US Wind Inc. has declared $11 million in funding over 10 years to the University of Maryland Center for Environmental Science (UMCES) for three research projects aimed at understanding the potential effects of offshore wind development on marine mammals, fish and birds. The research will take place in US Wind’s 80,000-acre federal lease area off the coast of Ocean City, Md.
“As US Wind works to develop offshore wind off Maryland’s coast, it’s imperative that we do so responsibly,” says Jeff Grybowski, US Wind’s CEO. “We’re thrilled to be partnering with UMCES on industry-leading environmental research that will enhance protections for marine life as we develop this clean energy resource for the region.”
“Partnering with a leading environmental research institution like UMCES is an exciting building block in our efforts to collect much-needed biological information in our Lease,” comments Laurie Jodziewicz, US Wind’s senior director of environmental affairs. “The planned work will go a long way in filling knowledge gaps that still exist about offshore wind’s effects on the marine environment.”
“We’re really pleased with this continued partnership with US Wind on important questions related to the environmental impacts of offshore wind development,” adds University of Maryland Center for Environmental Science President Peter Goodwin. “We look forward to working with them along with state and federal agencies to help make the best decisions to minimize impacts to the environment.”
The goal of the eight-year commercial and recreational fisheries monitoring program is to evaluate the extent that black sea bass change their aggregation behaviors before, during and after construction. Black sea bass are structure-oriented with large aggregations occurring on artificial reefs and wrecks. Turbine foundations will add three-dimensional structure within US Wind’s Lease where very little currently exists. This research project will assess the benefits and potential fish aggregation effects. It will also test black sea bass fishing with ropeless gear, an important technology to reduce whale entanglements.
The near real-time whale detection initiative will continue the deployment of a system to provide timely alerts on the presence of baleen whales (North Atlantic right whales, and humpback, fin and sei whales) for a 12-month period from 2022 to 2023. The project is a unique partnership between UMCES and Woods Hole Oceanographic Institution that utilizes specialized quiet mooring technology, whale vocalization detection algorithms and telecommunications to transmit frequent alerts on the presence of baleen whales. The initiative enables continued and real-time data collection through the buoy system that was initially funded by the Maryland Energy Administration and deployed by the Maryland Department of Natural Resources.
The long-term passive acoustic monitoring array research project will support passive acoustic monitoring to detect large whales – such as North Atlantic right whales – and dolphins to understand their presence and migration patterns in and around the lease area and the potential effects of construction.

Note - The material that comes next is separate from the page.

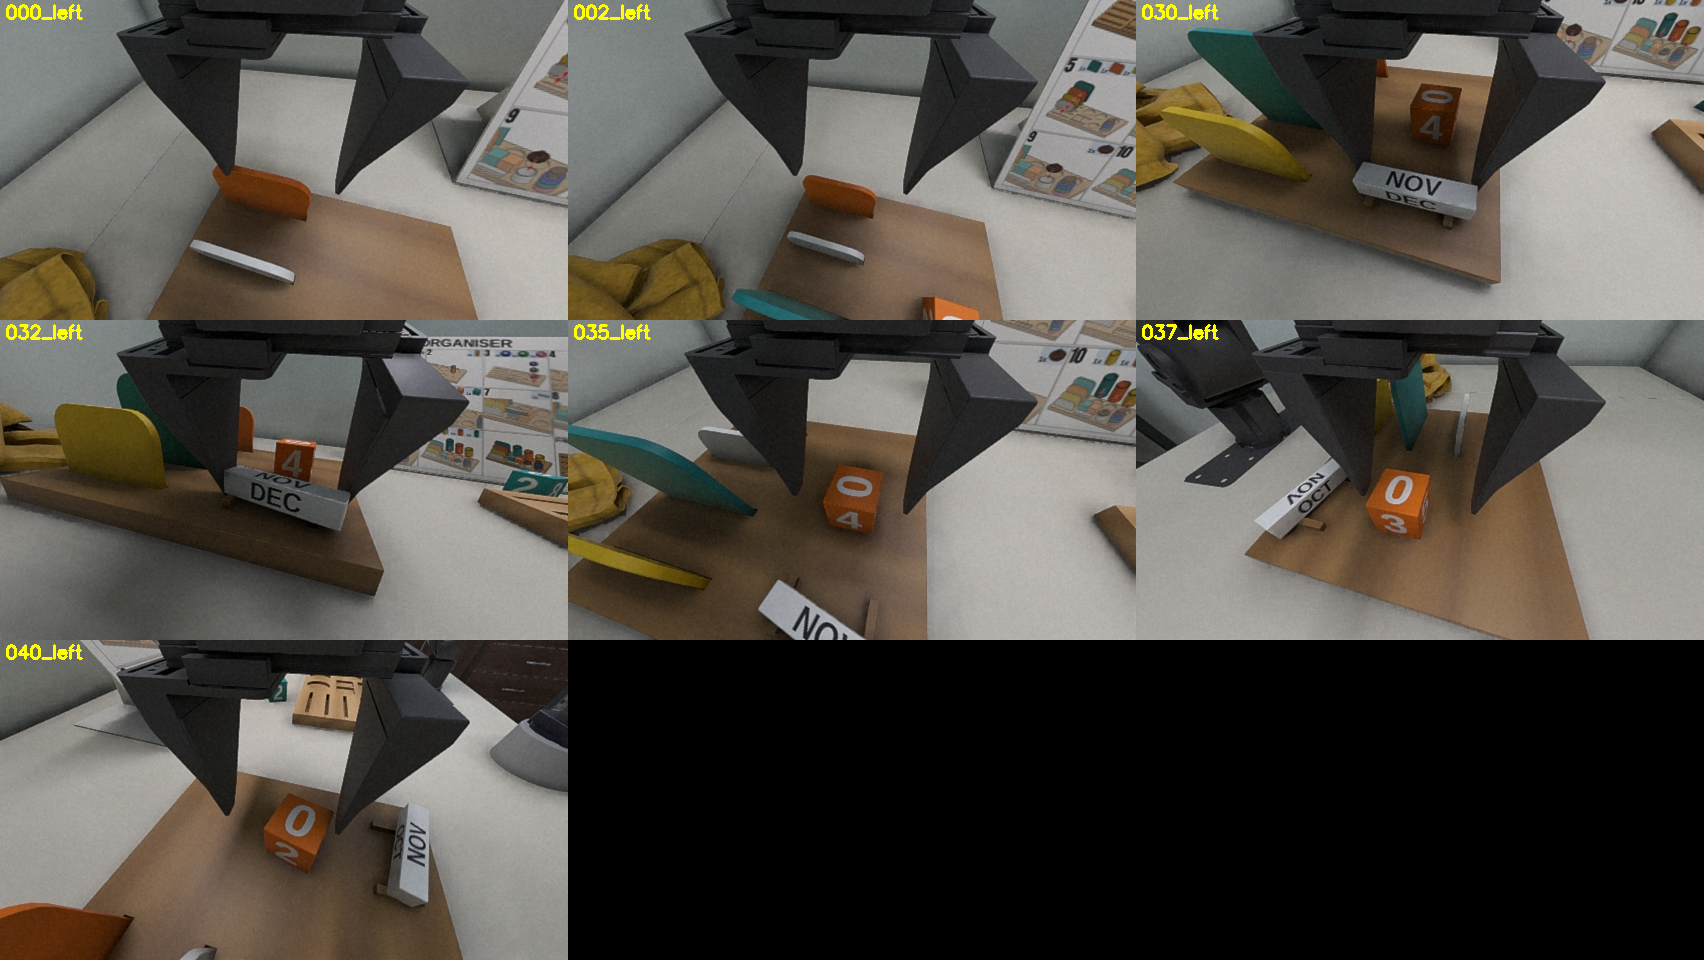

Working with Cornell University’s Center for Conservation Bioacoustics, two types of listening devices will be deployed to determine the occurrence and position of large whales and dolphins, and to detect the tonal echolocation clicks of small cetaceans including porpoises. Additionally, this project will deploy equipment to listen for passing fish, sharks, rays and turtles that have been implanted with transponders for broader scientific research.
“The Department appreciates the coordinated research into safer equipment and marine wildlife monitoring,” states Catherine McCall, director of the Maryland Department of Natural Resources Office of Ocean and Coastal Management. “The ongoing deployment of Maryland’s whale monitoring buoy provides daily detections and helps resource managers protect sensitive species.”
These UMCES-led research projects build on the environmental baseline work US Wind is doing to better understand the environment in and around its lease area and mitigate potential effects of offshore wind development on marine life and avian species. One such initiative, conducted by US Wind through its Normandeau Associates contractor, are aerial digital surveys to identify birds that may be displaced or avoid the wind farm once the turbines are installed. These research and monitoring programs also inform the comprehensive analyses the federal government must do to approve the construction and operation of offshore wind projects.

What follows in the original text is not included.